As a 12-month Lyrebird user, Carr said, “I am a poor typist, and my notes were previously too brief and often omitted important information…. Lyrebird is (mostly) very accurate and records way more detail than I used to.”

“This is important not just from a clinical but also medico-legal perspective. And I get to properly listen to my patient, rather than incompetently pecking at the keyboard.”

But what about my privacy?

If you’ve been following the development of genAI technology, the thought of letting it hear your private medical conversations may be concerning: genAI, after all, can not only make up facts but can be manipulated and may leak confidential information to other users.

Unlike broad-use tools like OpenAI’s ChatGPT and Google’s Gemini, however, the genAI models behind medical scribes exist in their own sphere and their makers are aware of privacy concerns.

Audio recordings are deleted once the transcription is created, meaning that you don’t have to worry about the theft of audio of you revealing medical concerns to your doctor.

“AI transcription software has the potential to increase the speed and accuracy of medical records generation,” professional indemnity insurance provider MIPS wrote in its assessment of AI scribes, “however… it is important that potential medicolegal risks are recognised and addressed.”

The RACGP warns of other security and privacy risks – most importantly, that doctors get your explicit written consent before recording your consultation, since recording a private conversation without consent can be a criminal offence.

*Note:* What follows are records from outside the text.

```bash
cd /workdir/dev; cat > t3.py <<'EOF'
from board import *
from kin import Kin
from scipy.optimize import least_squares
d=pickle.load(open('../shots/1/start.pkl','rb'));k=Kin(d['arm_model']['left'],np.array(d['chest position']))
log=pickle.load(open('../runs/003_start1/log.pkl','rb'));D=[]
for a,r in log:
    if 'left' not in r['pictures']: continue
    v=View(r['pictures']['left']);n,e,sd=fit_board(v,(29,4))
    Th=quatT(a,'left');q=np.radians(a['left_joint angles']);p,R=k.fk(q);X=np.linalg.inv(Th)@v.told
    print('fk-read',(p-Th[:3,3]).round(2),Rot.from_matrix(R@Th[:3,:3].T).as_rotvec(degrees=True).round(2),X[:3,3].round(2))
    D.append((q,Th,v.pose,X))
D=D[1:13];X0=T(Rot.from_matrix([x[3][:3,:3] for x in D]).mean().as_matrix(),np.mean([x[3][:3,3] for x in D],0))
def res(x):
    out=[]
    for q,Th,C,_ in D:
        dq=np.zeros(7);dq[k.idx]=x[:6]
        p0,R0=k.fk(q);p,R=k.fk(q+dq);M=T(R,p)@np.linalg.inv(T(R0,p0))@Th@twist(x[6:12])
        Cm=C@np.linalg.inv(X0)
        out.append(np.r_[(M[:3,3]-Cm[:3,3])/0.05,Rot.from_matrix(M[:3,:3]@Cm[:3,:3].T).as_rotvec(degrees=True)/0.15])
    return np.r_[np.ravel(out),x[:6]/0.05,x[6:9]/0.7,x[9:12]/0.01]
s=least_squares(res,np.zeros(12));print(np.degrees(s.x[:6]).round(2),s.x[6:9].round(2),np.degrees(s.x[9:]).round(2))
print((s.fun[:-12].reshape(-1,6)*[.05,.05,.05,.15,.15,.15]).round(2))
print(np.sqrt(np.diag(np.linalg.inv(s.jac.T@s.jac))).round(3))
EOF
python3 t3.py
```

Doctors should use multi-factor authentication to prevent outsider access to their AI scribes, and they must review software vendors’ T&Cs to ensure they’re not demanding blanket permission to collect and onsell patient data to third parties – something that many companies try to sneak past the keeper.

The RACGP also advises doctors to be aware of whether their AI scribe stores or sends data overseas – which could violate Australian laws protecting healthcare information if the host country’s privacy laws aren’t as strict as ours.

"This clarity from AHPRA and the RACGP is a game-changer for the healthcare industry,” said physiotherapist and PatientNotes CEO Darren Ross.

“It provides a solid framework for practitioners to confidently embrace AI tools that can significantly enhance patient care and reduce administrative burdens.”

“For patients, it means that when they encounter AI-powered tools they can be confident that these technologies are being used responsibly, with their privacy protected and their best interests in mind.”